Hier les députés ont approuvé le fameux Mécanisme européen de stabilité.

En réalité, deux textes étaient soumis à leur approbation:

1/ La loi autorisant la ratification de la décision du Conseil européen modifiant l’article 136 du traité sur le fonctionnement de l’Union européenne (TFUE) (voir les votes)

2/ La loi autorisant la ratification du traité instituant le mécanisme européen de stabilité (voir les votes)

J’écrirai un peu plus tard un article synthétisant le contenu des débats et les positions tenues par chacun des groupes politiques.

L’objet de cet article est plus précis: faire le point sur la question de la légalité du Traité MES.

Je salue à ce titre l’excellente intervention de Monsieur Jean-Pierre Brard qui a parfaitement exposé les interrogations persistantes quant à la légalité du mécanisme mis en place.
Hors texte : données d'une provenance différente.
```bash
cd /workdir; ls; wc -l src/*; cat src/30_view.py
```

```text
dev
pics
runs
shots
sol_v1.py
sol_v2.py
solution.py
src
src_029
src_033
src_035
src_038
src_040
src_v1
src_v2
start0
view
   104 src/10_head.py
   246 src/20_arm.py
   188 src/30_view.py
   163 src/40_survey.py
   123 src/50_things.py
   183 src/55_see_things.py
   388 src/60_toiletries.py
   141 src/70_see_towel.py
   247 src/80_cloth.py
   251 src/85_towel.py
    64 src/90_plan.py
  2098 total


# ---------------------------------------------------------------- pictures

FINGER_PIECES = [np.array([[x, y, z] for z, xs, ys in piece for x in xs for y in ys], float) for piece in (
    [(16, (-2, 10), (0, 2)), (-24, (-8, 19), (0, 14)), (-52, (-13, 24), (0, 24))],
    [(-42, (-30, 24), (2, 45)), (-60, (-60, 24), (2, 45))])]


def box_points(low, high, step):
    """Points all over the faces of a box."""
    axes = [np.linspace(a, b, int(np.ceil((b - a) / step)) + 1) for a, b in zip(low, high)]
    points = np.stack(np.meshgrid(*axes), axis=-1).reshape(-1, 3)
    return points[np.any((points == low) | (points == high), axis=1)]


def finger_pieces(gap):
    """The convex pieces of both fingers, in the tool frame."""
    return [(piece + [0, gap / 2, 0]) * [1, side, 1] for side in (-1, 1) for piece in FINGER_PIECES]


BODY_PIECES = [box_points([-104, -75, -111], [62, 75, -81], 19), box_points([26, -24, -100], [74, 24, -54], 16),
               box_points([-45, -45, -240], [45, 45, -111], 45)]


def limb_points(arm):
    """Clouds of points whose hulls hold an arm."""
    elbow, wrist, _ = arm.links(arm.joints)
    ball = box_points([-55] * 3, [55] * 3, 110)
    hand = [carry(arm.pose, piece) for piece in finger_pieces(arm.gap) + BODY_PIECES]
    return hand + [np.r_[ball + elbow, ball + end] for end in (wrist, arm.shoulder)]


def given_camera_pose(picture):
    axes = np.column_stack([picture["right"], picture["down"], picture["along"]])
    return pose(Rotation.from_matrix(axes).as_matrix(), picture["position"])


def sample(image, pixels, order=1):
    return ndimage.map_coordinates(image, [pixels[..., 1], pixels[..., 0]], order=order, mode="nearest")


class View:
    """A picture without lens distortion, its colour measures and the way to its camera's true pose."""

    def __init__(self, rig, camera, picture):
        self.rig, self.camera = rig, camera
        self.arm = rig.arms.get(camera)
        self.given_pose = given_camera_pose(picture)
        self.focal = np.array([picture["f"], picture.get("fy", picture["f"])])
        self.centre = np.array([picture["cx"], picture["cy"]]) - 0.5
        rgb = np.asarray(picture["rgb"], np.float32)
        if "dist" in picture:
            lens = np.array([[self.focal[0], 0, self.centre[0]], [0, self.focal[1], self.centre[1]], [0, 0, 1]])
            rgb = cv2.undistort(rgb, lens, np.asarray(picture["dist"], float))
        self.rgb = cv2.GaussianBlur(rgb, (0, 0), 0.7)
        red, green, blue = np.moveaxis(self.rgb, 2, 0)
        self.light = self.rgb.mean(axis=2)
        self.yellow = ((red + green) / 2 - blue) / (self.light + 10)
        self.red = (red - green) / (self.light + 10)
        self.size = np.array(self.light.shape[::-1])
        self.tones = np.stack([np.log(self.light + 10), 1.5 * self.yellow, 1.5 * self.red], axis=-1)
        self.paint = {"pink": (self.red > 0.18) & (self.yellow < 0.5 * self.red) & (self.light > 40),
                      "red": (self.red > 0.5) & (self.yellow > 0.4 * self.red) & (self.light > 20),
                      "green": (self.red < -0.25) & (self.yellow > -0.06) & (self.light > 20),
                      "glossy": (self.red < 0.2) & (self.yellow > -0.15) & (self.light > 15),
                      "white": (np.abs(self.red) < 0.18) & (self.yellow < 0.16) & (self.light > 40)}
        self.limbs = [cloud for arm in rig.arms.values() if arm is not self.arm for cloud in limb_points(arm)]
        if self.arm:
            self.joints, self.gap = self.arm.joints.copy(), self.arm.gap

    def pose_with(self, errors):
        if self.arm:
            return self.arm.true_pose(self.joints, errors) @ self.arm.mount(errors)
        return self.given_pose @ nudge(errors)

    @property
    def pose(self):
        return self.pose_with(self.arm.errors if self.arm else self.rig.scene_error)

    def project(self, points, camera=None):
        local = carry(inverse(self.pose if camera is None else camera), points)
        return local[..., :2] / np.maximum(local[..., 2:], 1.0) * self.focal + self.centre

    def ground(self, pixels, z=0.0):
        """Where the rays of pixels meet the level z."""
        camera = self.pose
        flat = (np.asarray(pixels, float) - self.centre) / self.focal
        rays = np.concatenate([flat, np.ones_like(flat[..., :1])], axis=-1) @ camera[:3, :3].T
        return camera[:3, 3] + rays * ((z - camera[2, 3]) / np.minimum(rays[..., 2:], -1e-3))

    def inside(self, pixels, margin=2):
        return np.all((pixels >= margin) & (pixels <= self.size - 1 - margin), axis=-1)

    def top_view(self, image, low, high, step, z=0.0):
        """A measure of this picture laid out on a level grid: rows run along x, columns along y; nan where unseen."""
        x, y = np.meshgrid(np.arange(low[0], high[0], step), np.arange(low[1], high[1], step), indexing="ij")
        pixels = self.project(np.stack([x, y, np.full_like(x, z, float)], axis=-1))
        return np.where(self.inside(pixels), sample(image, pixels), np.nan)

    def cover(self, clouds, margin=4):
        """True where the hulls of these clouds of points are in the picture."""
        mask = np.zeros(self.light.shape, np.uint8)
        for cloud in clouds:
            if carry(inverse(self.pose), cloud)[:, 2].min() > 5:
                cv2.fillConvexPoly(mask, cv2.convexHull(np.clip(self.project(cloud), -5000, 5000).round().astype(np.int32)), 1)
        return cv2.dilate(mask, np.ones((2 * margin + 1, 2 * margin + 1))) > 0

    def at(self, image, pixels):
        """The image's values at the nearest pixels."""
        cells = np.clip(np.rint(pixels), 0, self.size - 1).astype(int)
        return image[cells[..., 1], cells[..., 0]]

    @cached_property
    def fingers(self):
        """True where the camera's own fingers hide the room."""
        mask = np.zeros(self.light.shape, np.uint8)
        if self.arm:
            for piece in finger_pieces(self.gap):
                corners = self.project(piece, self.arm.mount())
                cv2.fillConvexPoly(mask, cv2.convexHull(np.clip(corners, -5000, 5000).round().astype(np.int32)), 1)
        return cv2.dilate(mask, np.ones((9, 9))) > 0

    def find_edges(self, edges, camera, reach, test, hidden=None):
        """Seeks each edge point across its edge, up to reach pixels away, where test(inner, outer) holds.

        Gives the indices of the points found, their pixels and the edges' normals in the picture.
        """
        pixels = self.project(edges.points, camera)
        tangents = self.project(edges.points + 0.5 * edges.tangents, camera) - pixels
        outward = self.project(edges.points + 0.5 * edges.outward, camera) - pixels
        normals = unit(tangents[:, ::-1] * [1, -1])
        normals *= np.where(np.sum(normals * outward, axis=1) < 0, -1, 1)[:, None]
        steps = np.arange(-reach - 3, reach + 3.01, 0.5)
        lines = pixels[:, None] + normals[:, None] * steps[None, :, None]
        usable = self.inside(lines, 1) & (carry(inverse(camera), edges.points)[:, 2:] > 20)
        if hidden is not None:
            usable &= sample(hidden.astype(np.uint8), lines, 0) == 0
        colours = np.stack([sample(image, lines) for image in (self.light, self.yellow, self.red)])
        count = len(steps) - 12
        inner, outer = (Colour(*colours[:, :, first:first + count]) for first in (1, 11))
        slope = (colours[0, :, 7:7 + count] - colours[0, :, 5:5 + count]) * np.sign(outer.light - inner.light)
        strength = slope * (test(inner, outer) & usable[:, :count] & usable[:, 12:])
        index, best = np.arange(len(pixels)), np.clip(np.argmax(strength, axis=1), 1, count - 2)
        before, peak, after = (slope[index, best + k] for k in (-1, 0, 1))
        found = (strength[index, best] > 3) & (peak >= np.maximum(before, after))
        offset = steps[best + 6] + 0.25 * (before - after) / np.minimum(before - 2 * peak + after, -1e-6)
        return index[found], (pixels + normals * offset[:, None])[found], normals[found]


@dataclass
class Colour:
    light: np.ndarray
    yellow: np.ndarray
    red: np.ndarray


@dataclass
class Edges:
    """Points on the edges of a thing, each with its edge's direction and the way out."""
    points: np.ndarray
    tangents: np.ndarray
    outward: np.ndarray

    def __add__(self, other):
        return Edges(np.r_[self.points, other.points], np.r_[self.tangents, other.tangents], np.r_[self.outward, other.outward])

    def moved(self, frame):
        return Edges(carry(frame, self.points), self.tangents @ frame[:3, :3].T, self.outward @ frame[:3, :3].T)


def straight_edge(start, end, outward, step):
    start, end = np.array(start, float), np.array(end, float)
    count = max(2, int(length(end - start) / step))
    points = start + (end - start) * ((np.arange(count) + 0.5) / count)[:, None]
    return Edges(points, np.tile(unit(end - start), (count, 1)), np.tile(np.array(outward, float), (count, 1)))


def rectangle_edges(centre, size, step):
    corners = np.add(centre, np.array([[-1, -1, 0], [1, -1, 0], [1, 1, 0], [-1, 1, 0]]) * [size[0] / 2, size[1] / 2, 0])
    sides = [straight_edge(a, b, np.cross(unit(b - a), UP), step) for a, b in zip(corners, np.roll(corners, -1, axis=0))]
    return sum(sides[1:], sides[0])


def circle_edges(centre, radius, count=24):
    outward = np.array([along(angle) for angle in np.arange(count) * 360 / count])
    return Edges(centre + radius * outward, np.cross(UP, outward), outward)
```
Lors de l’exposé de la motion de rejet présenté par les membres du groupe de la Gauche démocrate et républicaine, deux questions ont été clairement mises en évidence par le député:

  • « La modification de l’article 136 par voie de la procédure de révision simplifiée est-elle légale ou ne l’est-elle pas? »
  • Un traité qui serait « inconstitutionnel »

Qu’en est-il de ces deux questions?

La légalité de la modification de l’article 136 du TFUE

Depuis octobre 2011, je m’interroge sur la légalité de l’usage de l’article 48 du TUE (procédure simplifiée) pour modifier l’article 136 du TFUE.

En effet l’usage de la procédure simplifiée requière que la modification du Traité n’entraine pas une augmentation des compétences de l’Union européenne (pour plus d’explications,cliquez ici).

Pour permettre l’usage de la procédure simplifiée, les dirigeants européens ont choisi de créer le mécanisme en dehors du droit de l’Union européenne.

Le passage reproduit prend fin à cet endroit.